Kai klingelte. Im Auto waren wir uns zuerst nicht sicher gewesen, ob wir hier wirklich richtig waren, aber das schicke Stadtviertel im südöstlichen München musste wohl Leopolds Style sein. Es dauerte eine Weile, dann ging im Flur Licht an und Leopold öffnete die Haustür. „Aaah, komm her, Alter! Wie lange haben wir uns nicht mehr gesehen?“ Kai und Leopold schlossen sich in die Arme. “Kommt rein, kommt rein.” bat Leopold uns ins Haus. Kai ging an ihm vorbei und Sarah und ich folgten ihm. “Schick.” bemerkte Sarah anerkennend, als sie sich um Flur umsah. Und wie Recht sie hatte! Der Flur war klein, aber hell und führte direkt in ein riesiges Wohn- und Esszimmer mit einer durchgehenden Fensterfront, die fast vollständig aufgefaltet war und auf eine nicht minder große Terrasse führte. Kai war ein Kindheitsfreund von Leopolds älterem Bruder Alexander und auch mit Leopold hatte er sich immer gut verstanden. Als er vor Kurzem erfahren hatte, dass Leopold inzwischen in München wohnte und damit erreichbar nah, hatte Kai sofort Kontakt zu ihm aufgenommen und Leopold hatte Kai zusammen mit Sarah und mir zum Essen eingeladen, was wir alle dankend angenommen hatten. „Warte, wir haben natürlich was mitgebracht.“ Kai wandte sich zu mir und nahm mir die große, schlanke Tüte ab, die ich die ganze Fahrt über auf dem Schoß gehalten hatte.

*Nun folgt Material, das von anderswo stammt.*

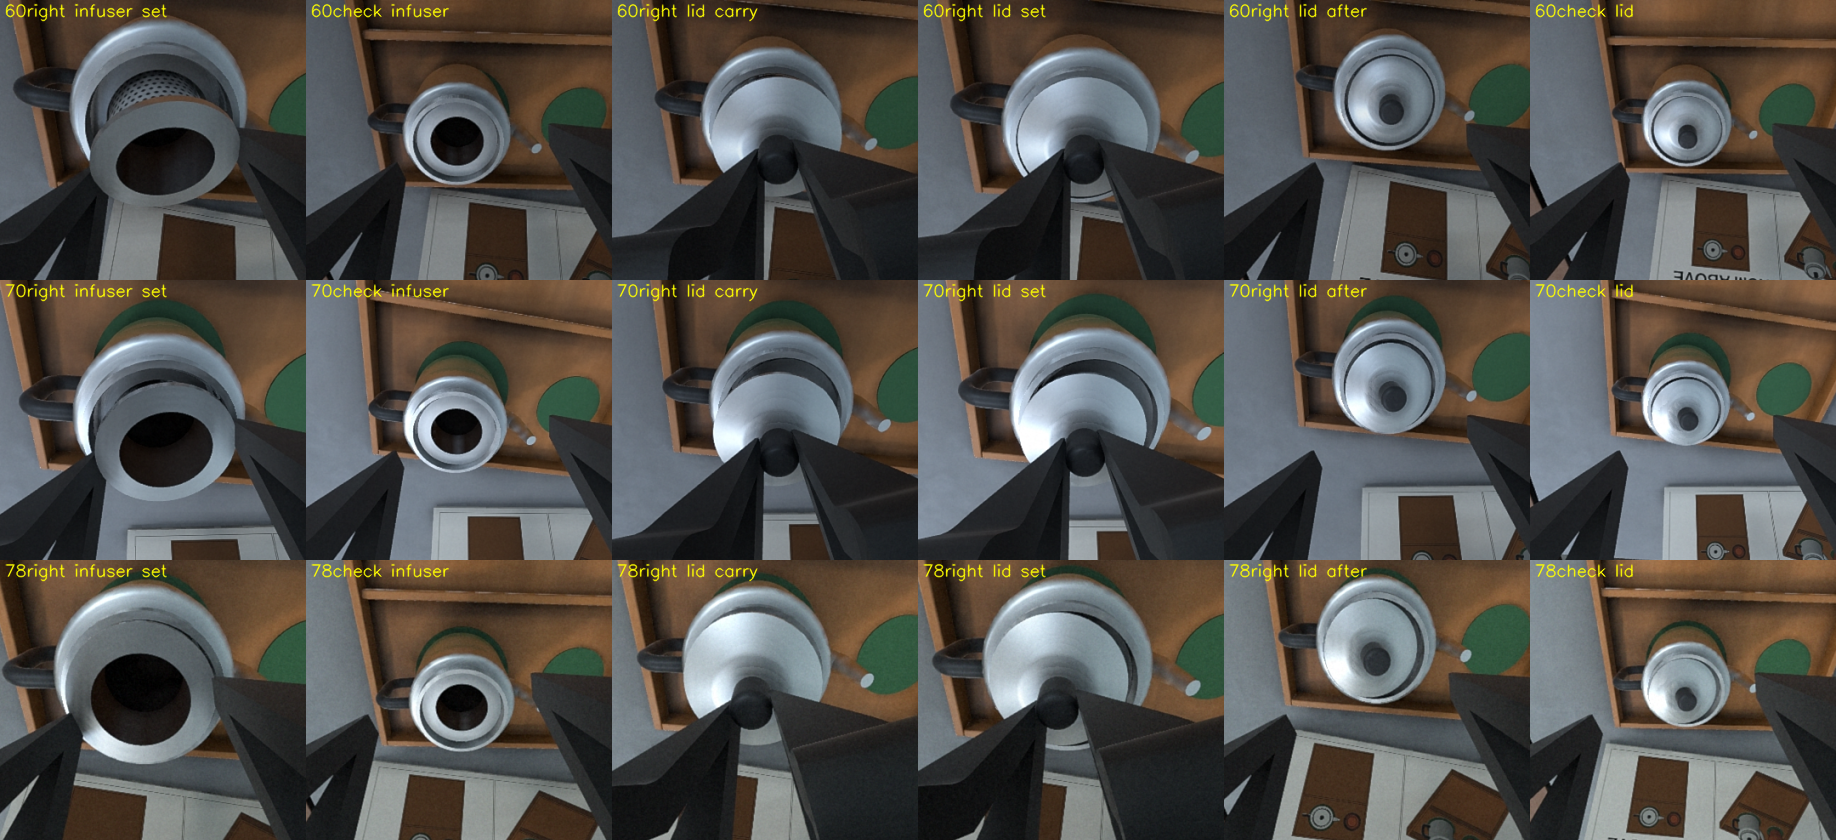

Leopold blickte unauffällig hinein. „Puh, ein 95er Barolo? Ich weiß nicht mal, ob wir genug Weingläser für so viele Leute haben.“ Wir schlenderten durch den Flur in das riesige Wohn- und Esszimmer und durch die offene Fensterfront auf die Terrasse, wo bereits ein großer Esstisch für sechs Personen gedeckt war. “Setzt euch schon mal, ich schaue nach den anderen.” Und damit verschwand Leopold wieder ins Haus. Doch kaum hatten wir uns nebeneinander an den Tisch gesetzt, kam Leopold bereits zurück und trug eine große Platte, auf der jede Menge von etwas gestapelt war, das nach Rindfleisch und Teig aussah. “Filet Wellington.” verkündete Leopold strahlend, als er die Platte auf dem Tisch abstellte. Hinter Leopold traten zwei junge Frauen auf die Terrasse. Ich bemerkte, wie Kai neben mir einen bewundernden Pfiff unterdrückte. Mit mir und Sarah als Mitbewohnerinnen hatte ihm das Schicksal ja echt ordentliche Karten ausgeteilt, aber Leopold kam offenbar auch ganz gut zurecht. Leopold und seine neuen Begleiterinnen verteilten noch diverse Platten und Schüsseln auf dem Tisch, bevor sie sich uns gegenüber setzen. Leopold deutete der Reihe nach auf die Anwesenden, um uns alle einander vorzustellen. “Caro, Sarah, Kai, Anna-Lena, Sophie. Und jetzt haut rein!” Er reichte Sophie eine Schüssel mit grünen Bohnen über den Tisch, bevor er Caro und Sophie aus einer anderen Schüssel Klöße auf den Teller lud.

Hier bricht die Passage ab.